フェイスブック、亡くなったユーザーのアカウント管理をAIで改善へ

デイヴ・リー、北米テクノロジー記者

Sheryl Sandberg Image copyright Getty Images
Image caption フェイスブックのシェリル・サンドバーグ最高執行責任者(COO)

フェイスブックは9日、サービス上で起こりがちなユーザーを動揺させる問題を、人工知能(AI)を使って解決すると発表した。亡くなった家族や友人に関する通知だ。

フェイスブックはプレスリリース(英語)で、亡くなった人をイベントに誘ったり、誕生日を祝ったりという通知を受け取る「悲痛な」経験をなくしたいと説明した。

今後、亡くなった人のフェイスブックアカウントには追悼セクションが設けられ、本人の投稿はそのまま保存されるようになる。

シェリル・サンドバーグ最高執行責任者(COO)は、「フェイブックが、亡くなった人の思い出や魂を称え、残していく場所になればと思う」と話した。

ユーザーからは、フェイスブックが亡くなった親しい人とイベントなどを共有するよう薦めてくることにショックを受け、動揺するという苦情が寄せられていた。

フェイスブックには2009年から追悼アカウントという機能がある。アカウントが追悼アカウントに移行すると、プロフィールのユーザー名に「追悼」と表示され、追悼メッセージなどを寄せることができるようになる。フェイスブックによると、毎月3000万人のユーザーがこの機能でメッセージを投稿しているという。

アカウントが追悼アカウントとなれば、その人が生きているかのような通知は送られて来なくなる。しかし追悼カウントに移行していないものについては、フェイスブックは今後AIを使って、間違った通知などが出ないようにするとしている。

追悼アカウントの管理

フェイスブックはまた、亡くなった人がサービス上でどのように表示されるのかにも変更を加えた。
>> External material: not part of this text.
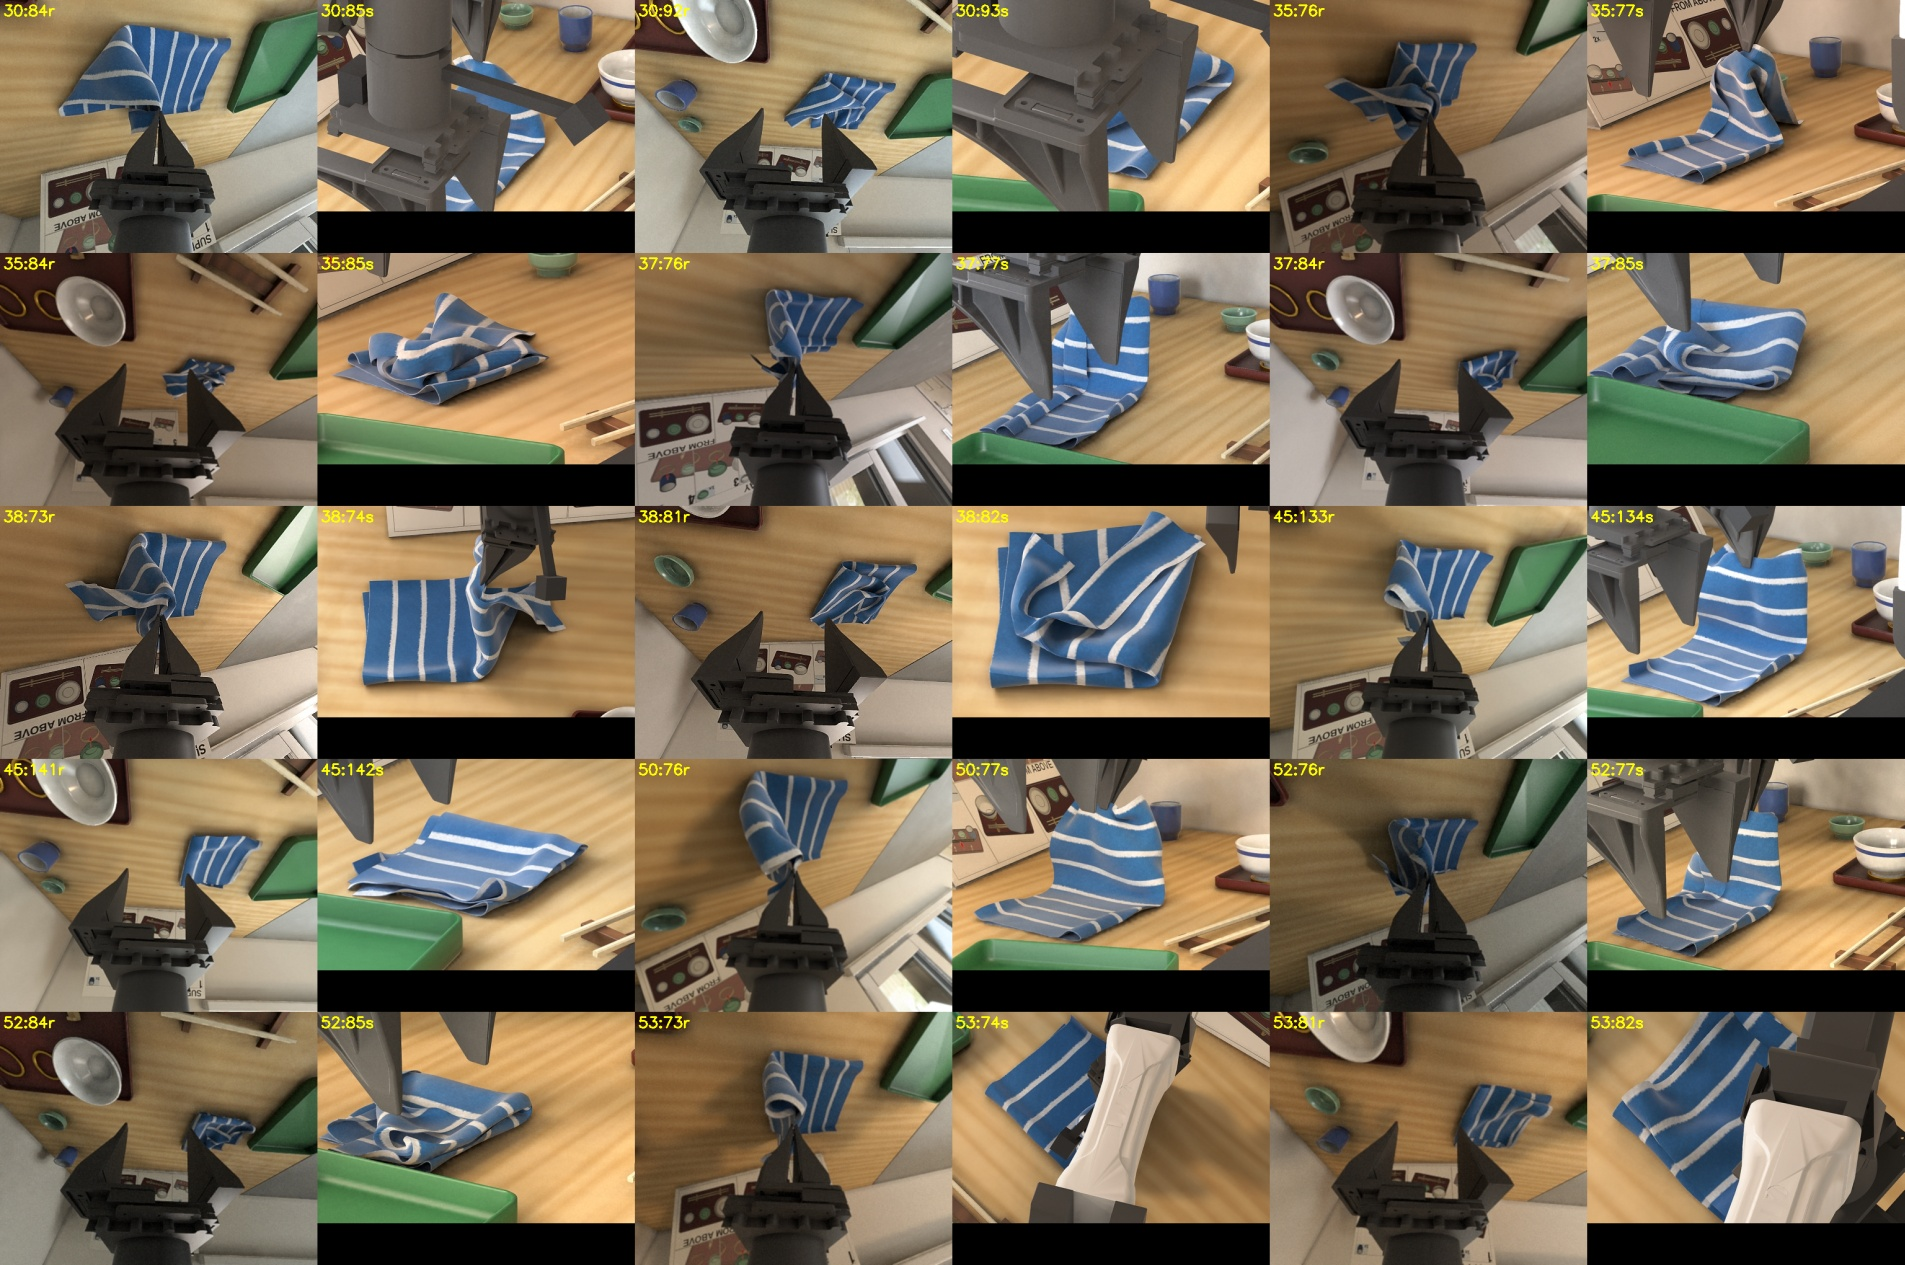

追悼アカウントには今後、コメントを残すための「トリビュート」セクションが別に設けられる。これにより、本人のタイムラインはそのまま残ることになる。

また、トリビュートに投稿される内容は「追悼アカウント管理人」が管理できる。フェイスブックユーザーは、自分のアカウントが追悼アカウントになった場合に備え、あらかじめアカウントを管理してもらう人を選ぶことができる。

サンドバーグCOOによると、「追悼アカウント管理人は今後、トリビュートセクションについて、タグや投稿できる人、投稿を見る人の設定ができるようになる」という。

「これにより、心の準備ができていない遺族や友人に見せるにはしのびない投稿を管理することができる」

18歳未満のユーザーは追悼アカウント管理人になれないが、両親や保護者が亡くなった場合にはフェイスブックにアクセスを要請できる。

こうした変更は、追悼システムの悪用が相次いでいることへの対策でもある。ユーザーがフェイスブックに別のユーザーが死んだと嘘の報告を送り、そのアカウントを使えなくし、友人に心痛を与えるといった「悪ふざけ」が起きているという。